Thursday, 02 July 2009

  • Single People Deserve Props, Too

    It was a family rule for my brothers and me. We were not allowed to date until we turned sixteen years old. Going from that rule, I have been a bachelor for 7 years now, and I have had plenty of time to watch my friends go through relationships and breakups. It is interesting to see that whenever someone gets into a relationship, people go out of their way to congratulate them. I don’t find this wrong, but the more I have thought about it, the more annoying it gets.

    Why do people have this mindset that couples deserve extra attention? Why not give single people some attention? We can all acknowledge the fact that relationships take work. I can’t deny that, but I also can’t ignore the fact that staying single takes as much work if not more. Living single in your early twenties is hard. There are many emotions that those in bachelorhood have to experience like depression, loneliness, and countless others.  One thing that bugs me is the pressure that is placed on the single person to get into a relationship.

    I come from a family of four boys. I have two older brothers and one younger brother. My oldest brother is five years older than me and got married when I was fourteen. My next older brother is four years older than me and he got married when I was sixteen. They both have wonderful families. My younger brother is four years younger than me, and he is currently dating someone. And then there is me: the single brother.

    I love my brothers, but sometimes I want to just punch them for comments that they say. Almost every time that I visited home from college one of the first things they ask me is if I had a girlfriend yet. The answer I gave was usually the same, “No, but there is someone I’m interested in.” The thing is every time they ask me about my love life it gets me to think more about my lack of a significant other.

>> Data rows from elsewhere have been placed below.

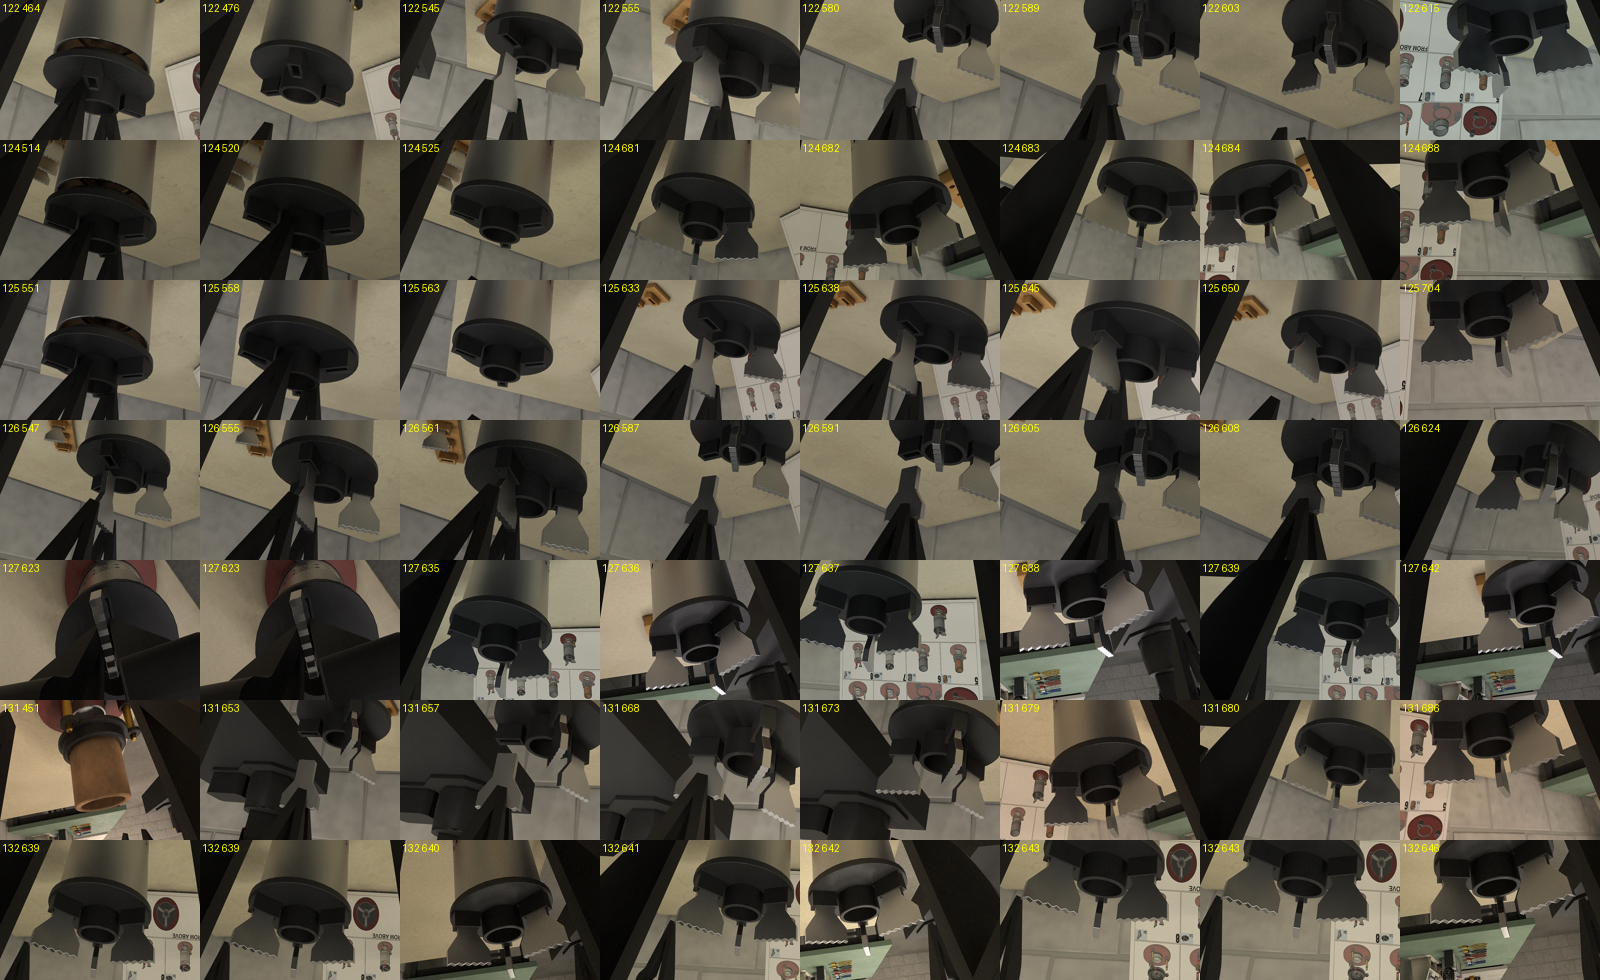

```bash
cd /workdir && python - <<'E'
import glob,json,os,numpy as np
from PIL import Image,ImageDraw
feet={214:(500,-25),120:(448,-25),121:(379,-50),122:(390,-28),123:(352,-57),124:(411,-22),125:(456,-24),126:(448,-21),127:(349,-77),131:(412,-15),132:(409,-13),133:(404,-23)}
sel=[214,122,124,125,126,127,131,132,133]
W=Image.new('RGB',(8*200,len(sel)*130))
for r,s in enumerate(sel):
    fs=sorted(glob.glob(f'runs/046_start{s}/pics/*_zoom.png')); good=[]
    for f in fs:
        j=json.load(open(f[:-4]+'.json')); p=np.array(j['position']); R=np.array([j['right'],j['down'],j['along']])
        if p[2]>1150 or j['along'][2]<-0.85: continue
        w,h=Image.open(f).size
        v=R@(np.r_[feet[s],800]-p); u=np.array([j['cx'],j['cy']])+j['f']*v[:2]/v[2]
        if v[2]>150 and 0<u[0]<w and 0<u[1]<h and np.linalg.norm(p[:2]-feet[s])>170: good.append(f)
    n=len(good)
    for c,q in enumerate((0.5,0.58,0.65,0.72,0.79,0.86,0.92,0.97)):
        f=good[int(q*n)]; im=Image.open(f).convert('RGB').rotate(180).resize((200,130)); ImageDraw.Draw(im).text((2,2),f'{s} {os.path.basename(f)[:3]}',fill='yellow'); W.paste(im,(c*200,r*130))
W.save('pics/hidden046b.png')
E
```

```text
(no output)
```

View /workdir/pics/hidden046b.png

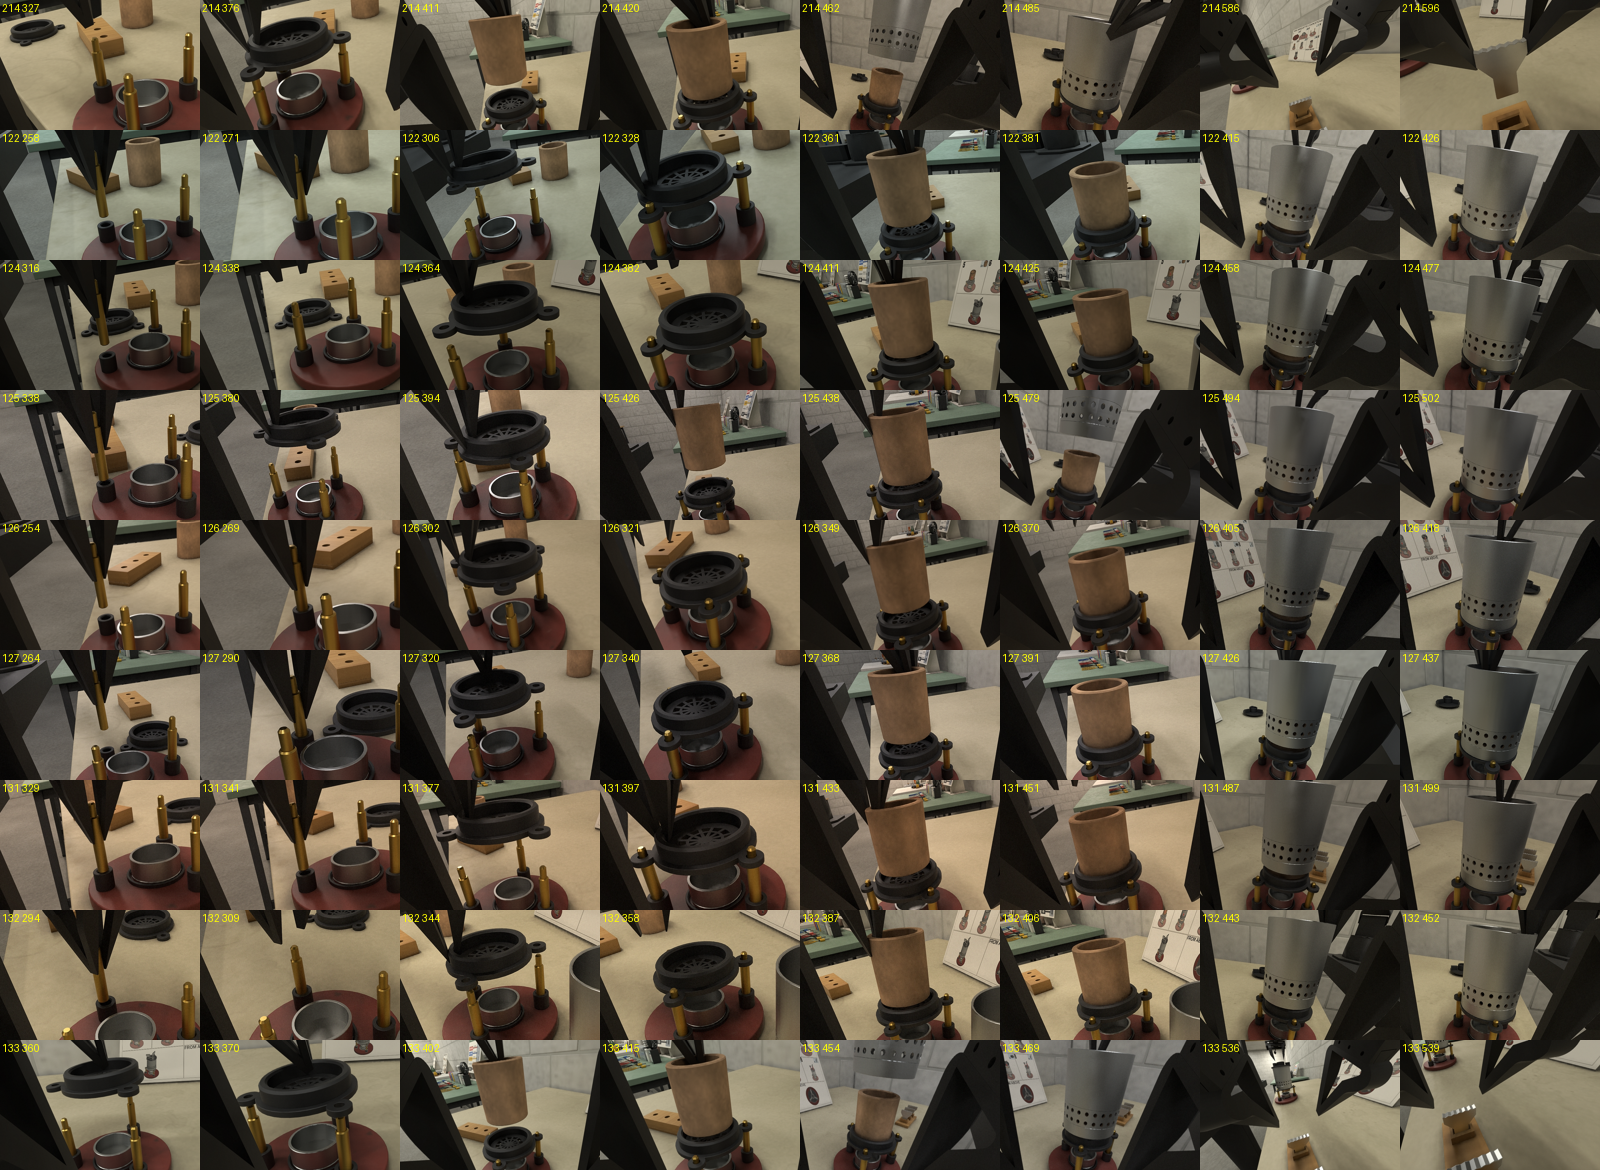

    When people do this to the single person, it starts their mind on a cycle of self-pity. My thoughts usual go in a cycle like this: why am I still single?, why haven’t I asked that person out yet?, I haven’t because she probably isn’t interested, why can’t I get anyone interested in me?, I don’t want to be single anymore, is there something wrong with me?, what is wrong with me?, and what do I have to change to be liked?.

    This cycle is deadly and for a few years I let it get to me. The more I thought about it the more depressed I became. I figured that there had to be something wrong with me. I had to realize that there is nothing wrong with me. My problem isn’t me. It’s just that I haven’t found the right person for me yet.

    Another comment that I have heard that upsets me is when my older brothers or people say “Well, you are next in line.” What am I supposed to be next in line for? I figured it meant a relationship until I realized that they were talking about marriage. They are crazy to think that I needed to get married just because they are. Of course, I do want to get married someday, but there is no rush for me. 

    I joke on occasion that my younger brother will get married before I do. With his luck, he just might, but that doesn’t bother me. Every single person has to come to terms with their bachelorhood. I have come to accept my bachelorhood as something more than just a bleak time in my life. There is enjoyment to be found in being single and I have discovered for 

    I think more people need to celebrate the single life while they are living it. Being in a relationship is cause for celebration, but singleness is just as important. You are trying to figure out life alone. You are trying (sometimes as hard as you can) to find your soul mate. You have to deal with junk from couples, and family all of the time. Take a deep breath and tell yourself, “Hey I’m single.”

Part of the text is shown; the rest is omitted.